P.S. I love the watercolors. 🙂
Susan, aren’t the watercolors awesome?! Me and C have so much fun doing art and crafts together. We even did some more watercolors tonight.
Thanks, Susan. I’ve been going offline here and there throughout the last six months. Sept and Oct – I hardly was online and reading posts, etc. Though I “miss” being online, I feel like I need to limit my time of being “plugged in.” The online world gives this illusion of connection and I want to balance that with connecting RIGHT HERE in my present moment and the earth and the sky and my dear ones. I’ve kept my list of blogs that I enjoy visiting and those are the ones I’ll put energy into connecting with. Yours is on my short list! Blessings, Lisa
Beautiful! Thank you so much!
Thank you, dear Eline. I’m just getting back online. I’ve been unplugging every so often and recentering. I look forward to reading your latest posts, too. I’ll be doing this every so often – just going offline to regroup, be right here, and listen to my heart. Blessings, Lisa
“You are good just as you are!” Believe it.
Thank you, Mark. You are an inspiration for folks and you incline your readers to a deep sense of gratitude. Blessings, Lisa
Absolutely Beautiful Lisa! And so right on target!
THANK YOU, dear heart!

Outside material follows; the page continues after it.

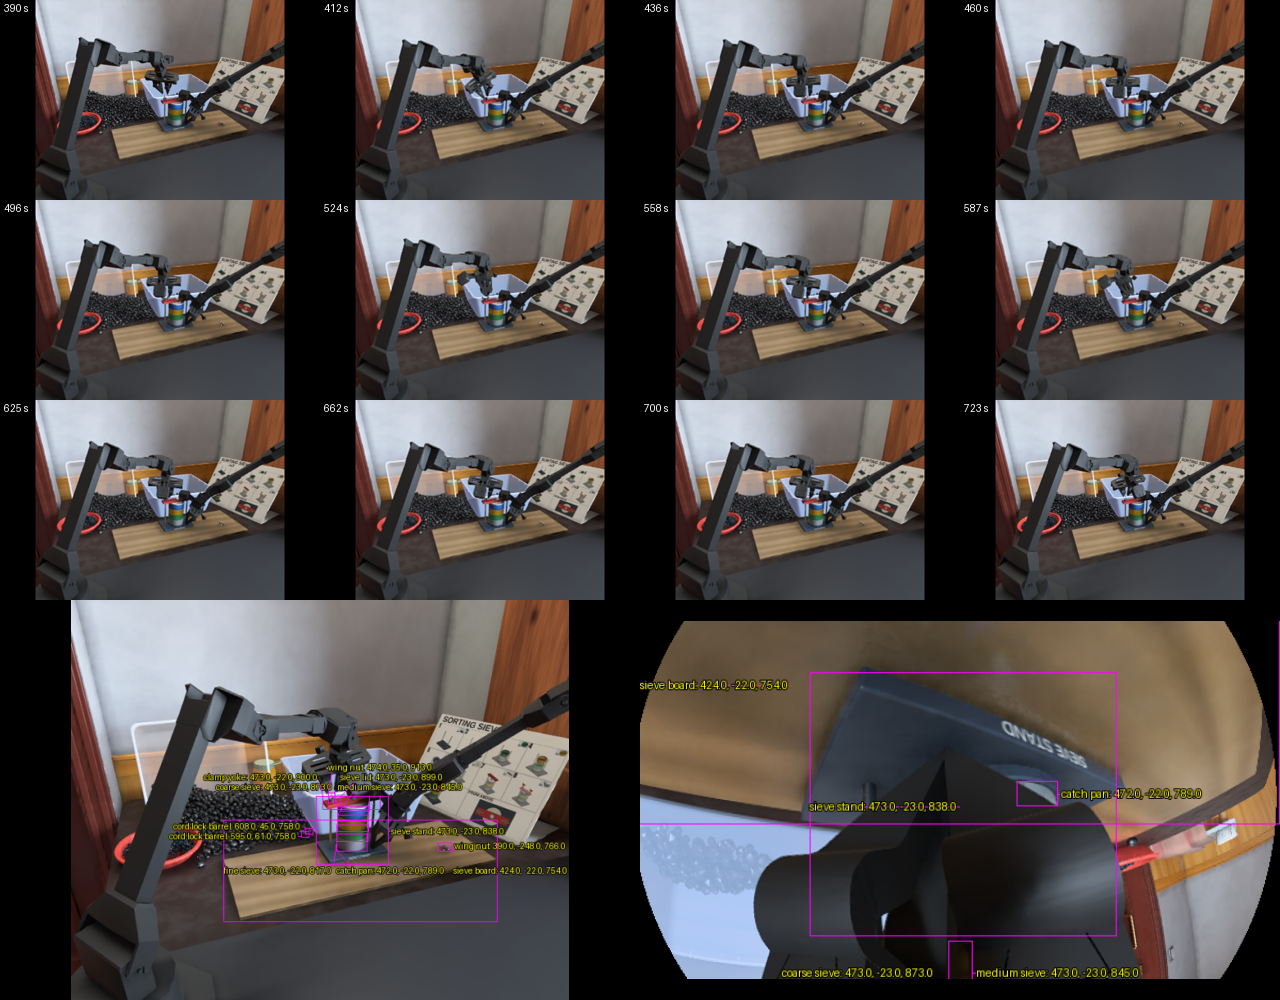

I really appreciate your kind words! I’m glad this post resonated with you! Lisa
This is so beautiful and warm and cuddly…it makes me feel at home with myself.
Thank you, Brenda. I always appreciate your comments. I value how you see the world, how you love, and how you invite us to do the same. In deep gratitude. Lisa
Start close in … Indeed a great instruction and a dangerous one too! I was fortunate enough to spend a week on tour with David Whyte this year. My weekly blog picks up some of these themes too. Thanks for sharing.